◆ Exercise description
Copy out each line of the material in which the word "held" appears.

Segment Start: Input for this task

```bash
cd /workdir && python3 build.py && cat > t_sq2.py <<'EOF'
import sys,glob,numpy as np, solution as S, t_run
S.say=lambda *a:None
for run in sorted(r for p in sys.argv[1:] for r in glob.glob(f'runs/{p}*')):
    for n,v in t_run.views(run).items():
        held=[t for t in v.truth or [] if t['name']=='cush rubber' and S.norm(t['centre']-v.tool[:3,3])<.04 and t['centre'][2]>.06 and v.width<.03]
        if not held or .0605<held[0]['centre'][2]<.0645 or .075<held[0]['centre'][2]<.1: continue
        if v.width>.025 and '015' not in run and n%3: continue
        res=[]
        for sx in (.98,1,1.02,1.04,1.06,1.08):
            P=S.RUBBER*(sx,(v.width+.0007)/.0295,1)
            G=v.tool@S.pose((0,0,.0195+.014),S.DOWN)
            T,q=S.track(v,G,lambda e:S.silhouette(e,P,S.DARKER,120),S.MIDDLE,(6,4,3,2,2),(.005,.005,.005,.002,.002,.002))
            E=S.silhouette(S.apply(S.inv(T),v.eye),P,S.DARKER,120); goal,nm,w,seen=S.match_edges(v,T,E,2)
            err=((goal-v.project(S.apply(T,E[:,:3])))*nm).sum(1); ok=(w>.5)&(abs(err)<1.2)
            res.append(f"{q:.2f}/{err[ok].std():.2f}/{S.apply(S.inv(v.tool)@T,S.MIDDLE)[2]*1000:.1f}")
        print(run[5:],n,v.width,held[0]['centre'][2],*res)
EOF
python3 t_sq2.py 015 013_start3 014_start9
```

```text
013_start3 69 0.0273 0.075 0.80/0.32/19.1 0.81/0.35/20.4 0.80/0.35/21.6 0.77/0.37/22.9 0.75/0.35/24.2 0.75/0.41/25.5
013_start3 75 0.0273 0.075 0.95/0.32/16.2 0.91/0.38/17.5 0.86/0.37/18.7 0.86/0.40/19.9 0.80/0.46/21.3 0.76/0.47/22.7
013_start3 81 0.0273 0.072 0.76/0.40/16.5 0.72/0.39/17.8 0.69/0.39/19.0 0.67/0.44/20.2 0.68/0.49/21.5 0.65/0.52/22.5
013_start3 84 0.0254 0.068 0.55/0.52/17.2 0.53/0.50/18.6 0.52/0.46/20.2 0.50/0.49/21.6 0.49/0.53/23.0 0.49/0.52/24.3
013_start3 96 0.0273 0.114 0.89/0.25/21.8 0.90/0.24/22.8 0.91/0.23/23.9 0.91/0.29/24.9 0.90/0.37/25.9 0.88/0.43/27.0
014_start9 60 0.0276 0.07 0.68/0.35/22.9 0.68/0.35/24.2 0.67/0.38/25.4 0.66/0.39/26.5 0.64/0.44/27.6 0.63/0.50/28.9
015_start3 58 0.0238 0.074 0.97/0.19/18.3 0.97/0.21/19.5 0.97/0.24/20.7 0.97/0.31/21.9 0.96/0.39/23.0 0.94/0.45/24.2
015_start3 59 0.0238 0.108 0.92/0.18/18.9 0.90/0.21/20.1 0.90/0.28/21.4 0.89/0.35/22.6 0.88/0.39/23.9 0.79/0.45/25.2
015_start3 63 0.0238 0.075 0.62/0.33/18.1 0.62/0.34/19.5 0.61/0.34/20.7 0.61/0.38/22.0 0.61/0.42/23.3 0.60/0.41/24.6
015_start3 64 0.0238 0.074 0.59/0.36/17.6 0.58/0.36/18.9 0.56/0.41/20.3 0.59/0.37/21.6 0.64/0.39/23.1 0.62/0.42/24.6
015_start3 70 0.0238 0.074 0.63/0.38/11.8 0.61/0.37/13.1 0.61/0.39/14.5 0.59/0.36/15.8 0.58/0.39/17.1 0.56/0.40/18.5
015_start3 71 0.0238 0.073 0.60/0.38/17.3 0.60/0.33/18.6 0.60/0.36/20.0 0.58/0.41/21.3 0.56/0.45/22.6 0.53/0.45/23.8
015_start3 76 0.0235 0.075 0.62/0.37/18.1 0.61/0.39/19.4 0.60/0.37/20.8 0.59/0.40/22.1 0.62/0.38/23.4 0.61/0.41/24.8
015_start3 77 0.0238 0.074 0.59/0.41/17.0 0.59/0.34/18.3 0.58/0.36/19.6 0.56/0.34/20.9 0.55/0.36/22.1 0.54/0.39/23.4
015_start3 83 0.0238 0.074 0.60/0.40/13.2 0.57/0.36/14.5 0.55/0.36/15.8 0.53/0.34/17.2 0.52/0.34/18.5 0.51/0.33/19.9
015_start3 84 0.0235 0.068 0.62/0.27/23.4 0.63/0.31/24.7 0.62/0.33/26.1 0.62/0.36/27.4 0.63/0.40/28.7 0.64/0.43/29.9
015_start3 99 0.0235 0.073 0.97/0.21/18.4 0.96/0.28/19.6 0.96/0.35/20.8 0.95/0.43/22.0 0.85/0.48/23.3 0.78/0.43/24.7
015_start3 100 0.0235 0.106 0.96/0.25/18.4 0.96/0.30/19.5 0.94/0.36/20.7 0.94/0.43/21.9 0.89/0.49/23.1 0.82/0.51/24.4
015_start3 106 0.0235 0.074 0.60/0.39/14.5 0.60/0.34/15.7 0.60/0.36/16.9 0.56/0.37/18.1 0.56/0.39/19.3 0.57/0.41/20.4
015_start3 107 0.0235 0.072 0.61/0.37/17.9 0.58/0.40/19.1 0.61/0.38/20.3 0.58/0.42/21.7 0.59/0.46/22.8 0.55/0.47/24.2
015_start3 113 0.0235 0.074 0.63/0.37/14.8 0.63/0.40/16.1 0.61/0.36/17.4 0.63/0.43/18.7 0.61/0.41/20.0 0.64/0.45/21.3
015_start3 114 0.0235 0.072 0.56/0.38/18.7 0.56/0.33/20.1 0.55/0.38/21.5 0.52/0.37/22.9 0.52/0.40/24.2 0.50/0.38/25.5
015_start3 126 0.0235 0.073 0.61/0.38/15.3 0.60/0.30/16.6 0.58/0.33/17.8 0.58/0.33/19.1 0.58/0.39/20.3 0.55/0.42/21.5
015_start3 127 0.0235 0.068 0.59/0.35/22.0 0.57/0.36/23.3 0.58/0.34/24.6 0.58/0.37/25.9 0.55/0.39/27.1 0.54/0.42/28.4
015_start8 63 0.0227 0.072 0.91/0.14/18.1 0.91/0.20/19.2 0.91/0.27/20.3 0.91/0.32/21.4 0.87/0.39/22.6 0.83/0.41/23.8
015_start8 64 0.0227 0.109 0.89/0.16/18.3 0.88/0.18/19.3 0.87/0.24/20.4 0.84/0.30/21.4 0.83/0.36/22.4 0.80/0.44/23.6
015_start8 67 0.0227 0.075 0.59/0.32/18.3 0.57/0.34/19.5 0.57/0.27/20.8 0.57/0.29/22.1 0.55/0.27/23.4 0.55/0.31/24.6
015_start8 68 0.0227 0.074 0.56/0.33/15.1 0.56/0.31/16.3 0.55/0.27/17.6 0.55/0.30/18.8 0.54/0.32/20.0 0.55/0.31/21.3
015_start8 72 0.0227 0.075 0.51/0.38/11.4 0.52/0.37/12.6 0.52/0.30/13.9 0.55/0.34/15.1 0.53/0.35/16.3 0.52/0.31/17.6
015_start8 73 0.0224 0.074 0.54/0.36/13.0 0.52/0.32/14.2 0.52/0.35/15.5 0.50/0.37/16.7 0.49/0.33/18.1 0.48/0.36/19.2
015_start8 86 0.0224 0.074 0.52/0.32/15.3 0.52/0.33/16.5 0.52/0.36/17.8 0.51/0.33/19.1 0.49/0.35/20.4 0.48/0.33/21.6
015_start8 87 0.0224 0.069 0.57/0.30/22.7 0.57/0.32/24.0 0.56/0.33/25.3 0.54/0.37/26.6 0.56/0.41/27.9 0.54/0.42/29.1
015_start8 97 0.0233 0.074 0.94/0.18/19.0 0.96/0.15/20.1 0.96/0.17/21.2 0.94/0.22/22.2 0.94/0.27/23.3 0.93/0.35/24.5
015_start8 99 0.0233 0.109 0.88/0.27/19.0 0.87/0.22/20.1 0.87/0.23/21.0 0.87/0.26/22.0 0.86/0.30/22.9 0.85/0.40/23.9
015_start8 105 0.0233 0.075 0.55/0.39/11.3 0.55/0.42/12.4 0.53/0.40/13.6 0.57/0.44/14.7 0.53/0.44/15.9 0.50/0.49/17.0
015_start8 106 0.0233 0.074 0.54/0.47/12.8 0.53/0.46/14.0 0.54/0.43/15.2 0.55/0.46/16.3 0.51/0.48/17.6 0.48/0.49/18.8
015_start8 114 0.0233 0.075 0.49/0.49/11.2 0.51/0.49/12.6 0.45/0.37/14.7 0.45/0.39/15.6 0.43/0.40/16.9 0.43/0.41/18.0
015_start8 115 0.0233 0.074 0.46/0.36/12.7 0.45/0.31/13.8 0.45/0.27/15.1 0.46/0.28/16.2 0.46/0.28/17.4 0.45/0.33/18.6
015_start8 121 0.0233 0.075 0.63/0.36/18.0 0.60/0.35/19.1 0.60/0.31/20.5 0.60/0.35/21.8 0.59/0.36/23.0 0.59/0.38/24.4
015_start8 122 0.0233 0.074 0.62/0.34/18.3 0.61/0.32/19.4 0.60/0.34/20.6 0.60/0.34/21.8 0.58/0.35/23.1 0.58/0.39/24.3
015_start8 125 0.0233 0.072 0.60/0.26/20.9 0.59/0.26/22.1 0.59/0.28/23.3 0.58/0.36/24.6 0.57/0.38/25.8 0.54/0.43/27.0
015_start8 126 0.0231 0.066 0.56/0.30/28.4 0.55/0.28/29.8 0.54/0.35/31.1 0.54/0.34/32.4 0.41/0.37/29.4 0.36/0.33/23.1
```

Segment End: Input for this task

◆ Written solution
        held=[t for t in v.truth or [] if t['name']=='cush rubber' and S.norm(t['centre']-v.tool[:3,3])<.04 and t['centre'][2]>.06 and v.width<.03]
        if not held or .0605<held[0]['centre'][2]<.0645 or .075<held[0]['centre'][2]<.1: continue
        print(run[5:],n,v.width,held[0]['centre'][2],*res)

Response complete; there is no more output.